- Brandt Township, Minnesota Location within the state of Minnesota Brandt Township, Minnesota Brandt Township, Minnesota (the United States)
- Coordinates: 48°3′54″N 96°35′54″W﻿ / ﻿48.06500°N 96.59833°W
- Country: United States
- State: Minnesota
- County: Polk

Area
- • Total: 36.0 sq mi (93.3 km^{2})
- • Land: 36.0 sq mi (93.3 km^{2})
- • Water: 0 sq mi (0.0 km^{2})
- Elevation: 938 ft (286 m)

Population (2020)
- • Total: 45
- • Density: 1.8/sq mi (0.7/km^{2})
- Time zone: UTC-6 (Central (CST))
- • Summer (DST): UTC-5 (CDT)
- FIPS code: 27-07408
- GNIS feature ID: 0663655

= Brandt Township, Polk County, Minnesota =

Brandt Township is a township in Polk County, Minnesota, United States. The population was 45 according to the 2022 Decennial census. It is part of the Grand Forks-ND-MN Metropolitan Statistical Area.

==Geography==
The township is located near geocoordinates 48.04N, 96.565W. According to the United States Census Bureau, the township has a total area of 36.0 sqmi, all land.

==Demographics==
At the 2020 census, there were 45 people, 25 households and 31 families residing in the township. The population density was 1.7 /sqmi. There were 29 housing units at an average density of 0.8 /sqmi. The racial make-up of the township was 95.16% White, 4.84% from other races. Hispanic or Latino of any race were 4.84% of the population.
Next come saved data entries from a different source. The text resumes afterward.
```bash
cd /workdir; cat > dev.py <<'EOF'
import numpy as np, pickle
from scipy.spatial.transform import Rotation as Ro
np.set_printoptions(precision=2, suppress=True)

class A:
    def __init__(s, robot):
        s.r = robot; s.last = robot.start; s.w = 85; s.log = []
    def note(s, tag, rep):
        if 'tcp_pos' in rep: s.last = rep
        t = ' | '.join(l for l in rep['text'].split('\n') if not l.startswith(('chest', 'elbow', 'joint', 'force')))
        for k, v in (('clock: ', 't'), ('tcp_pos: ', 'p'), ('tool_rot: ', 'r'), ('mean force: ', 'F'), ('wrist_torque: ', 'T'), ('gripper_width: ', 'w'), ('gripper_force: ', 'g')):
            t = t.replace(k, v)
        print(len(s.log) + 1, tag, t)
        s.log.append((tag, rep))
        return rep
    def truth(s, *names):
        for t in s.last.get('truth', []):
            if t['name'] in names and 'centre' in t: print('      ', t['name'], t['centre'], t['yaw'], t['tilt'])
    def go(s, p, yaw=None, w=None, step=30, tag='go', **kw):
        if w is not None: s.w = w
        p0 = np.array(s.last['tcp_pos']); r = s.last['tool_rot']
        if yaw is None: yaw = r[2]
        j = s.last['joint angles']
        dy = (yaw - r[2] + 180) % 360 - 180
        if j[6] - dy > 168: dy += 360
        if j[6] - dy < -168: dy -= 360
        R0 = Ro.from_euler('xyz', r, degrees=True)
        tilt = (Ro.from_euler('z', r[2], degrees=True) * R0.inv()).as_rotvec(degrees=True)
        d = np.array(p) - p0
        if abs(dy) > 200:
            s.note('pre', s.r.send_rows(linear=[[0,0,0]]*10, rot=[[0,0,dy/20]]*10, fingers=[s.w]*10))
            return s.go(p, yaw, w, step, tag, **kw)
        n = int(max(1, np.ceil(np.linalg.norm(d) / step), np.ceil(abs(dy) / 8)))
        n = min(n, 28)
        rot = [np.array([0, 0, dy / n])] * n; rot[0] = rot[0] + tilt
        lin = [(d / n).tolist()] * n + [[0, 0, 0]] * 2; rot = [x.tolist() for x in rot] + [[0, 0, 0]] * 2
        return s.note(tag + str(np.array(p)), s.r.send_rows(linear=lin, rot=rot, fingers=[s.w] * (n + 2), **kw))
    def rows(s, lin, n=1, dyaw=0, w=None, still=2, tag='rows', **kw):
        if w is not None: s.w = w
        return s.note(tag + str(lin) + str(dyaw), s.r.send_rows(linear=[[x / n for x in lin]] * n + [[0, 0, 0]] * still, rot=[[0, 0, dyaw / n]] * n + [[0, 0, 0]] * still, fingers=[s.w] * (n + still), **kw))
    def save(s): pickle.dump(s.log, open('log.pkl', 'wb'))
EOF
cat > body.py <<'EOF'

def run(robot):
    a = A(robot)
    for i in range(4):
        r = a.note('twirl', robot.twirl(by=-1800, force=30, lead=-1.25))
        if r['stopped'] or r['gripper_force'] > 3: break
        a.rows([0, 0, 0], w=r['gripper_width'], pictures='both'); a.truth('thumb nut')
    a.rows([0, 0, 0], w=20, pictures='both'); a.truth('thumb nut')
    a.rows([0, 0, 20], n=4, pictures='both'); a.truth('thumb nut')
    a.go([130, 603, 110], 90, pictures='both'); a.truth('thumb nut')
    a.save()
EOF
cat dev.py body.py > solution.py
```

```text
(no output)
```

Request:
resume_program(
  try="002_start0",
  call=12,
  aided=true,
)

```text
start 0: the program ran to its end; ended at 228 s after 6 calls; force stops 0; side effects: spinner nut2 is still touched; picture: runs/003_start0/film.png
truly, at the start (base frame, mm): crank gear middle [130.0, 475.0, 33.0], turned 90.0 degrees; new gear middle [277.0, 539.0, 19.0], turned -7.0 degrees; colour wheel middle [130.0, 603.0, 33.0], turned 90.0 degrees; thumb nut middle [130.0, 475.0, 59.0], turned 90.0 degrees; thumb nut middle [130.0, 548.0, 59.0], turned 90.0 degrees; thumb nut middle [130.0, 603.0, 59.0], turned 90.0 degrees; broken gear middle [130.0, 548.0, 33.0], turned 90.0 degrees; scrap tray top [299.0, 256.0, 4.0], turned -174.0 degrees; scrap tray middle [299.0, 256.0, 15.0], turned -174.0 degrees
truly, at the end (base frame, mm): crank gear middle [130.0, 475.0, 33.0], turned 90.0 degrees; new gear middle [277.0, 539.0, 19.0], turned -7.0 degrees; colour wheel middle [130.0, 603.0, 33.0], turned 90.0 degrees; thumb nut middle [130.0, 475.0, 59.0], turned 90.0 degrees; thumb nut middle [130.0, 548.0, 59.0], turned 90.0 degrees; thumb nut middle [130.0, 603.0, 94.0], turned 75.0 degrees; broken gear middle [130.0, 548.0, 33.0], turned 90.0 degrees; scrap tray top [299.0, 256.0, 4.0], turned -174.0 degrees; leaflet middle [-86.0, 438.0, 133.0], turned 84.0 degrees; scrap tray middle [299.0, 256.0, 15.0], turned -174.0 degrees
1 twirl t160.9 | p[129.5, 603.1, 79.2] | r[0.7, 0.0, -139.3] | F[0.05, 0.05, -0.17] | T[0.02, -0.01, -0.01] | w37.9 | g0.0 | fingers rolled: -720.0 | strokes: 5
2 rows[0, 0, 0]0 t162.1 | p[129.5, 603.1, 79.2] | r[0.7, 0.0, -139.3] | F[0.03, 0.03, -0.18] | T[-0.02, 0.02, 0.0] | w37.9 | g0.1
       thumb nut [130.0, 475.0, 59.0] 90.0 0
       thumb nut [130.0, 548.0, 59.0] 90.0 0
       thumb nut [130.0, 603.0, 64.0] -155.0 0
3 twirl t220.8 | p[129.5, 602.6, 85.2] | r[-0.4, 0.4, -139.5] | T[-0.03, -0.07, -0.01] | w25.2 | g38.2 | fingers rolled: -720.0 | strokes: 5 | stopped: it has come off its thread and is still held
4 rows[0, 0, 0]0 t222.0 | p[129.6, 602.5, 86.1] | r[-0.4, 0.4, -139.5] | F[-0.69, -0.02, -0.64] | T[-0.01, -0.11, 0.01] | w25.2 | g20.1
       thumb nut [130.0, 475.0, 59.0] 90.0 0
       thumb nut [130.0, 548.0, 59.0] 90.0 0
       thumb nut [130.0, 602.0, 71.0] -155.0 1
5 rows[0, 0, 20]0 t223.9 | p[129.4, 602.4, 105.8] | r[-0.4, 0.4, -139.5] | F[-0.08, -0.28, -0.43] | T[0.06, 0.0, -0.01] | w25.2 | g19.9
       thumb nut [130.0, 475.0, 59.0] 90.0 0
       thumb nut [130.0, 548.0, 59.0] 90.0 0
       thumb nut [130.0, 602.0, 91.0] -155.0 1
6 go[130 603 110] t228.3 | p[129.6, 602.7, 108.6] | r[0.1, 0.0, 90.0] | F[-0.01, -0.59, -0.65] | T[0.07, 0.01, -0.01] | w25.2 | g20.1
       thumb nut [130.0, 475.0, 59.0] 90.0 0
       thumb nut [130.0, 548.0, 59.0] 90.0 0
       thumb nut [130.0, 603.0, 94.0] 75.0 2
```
There were 25 households, of which 23.1% had children under the age of 18 living with them, 73.1% were married couples living together, 7.7% had a female householder with no husband present and 19.2% were non-families. 19.2% of all households were made up of individuals, and 15.4% had someone living alone who was 65 years of age or older. The average household size was 2.38 and the average family size was 2.71.

15.5% of the population were under the age of 18, 13.3% from 18 to 24, 11.1% from 25 to 44, 31.1% from 45 to 64 and 35.5% were 65 years of age or older. The median age was 60 years. For every 100 females, there were 106.7 males. For every 100 females age 18 and over, there were 84.6 males.

The median household income was $29,583 and the median family income was $.42,813. Males had a median income of $14,167 and females $17,917. The per capita income was $13,030. There were 5.6% of the population living below the poverty line, including 13.6% of those over 64.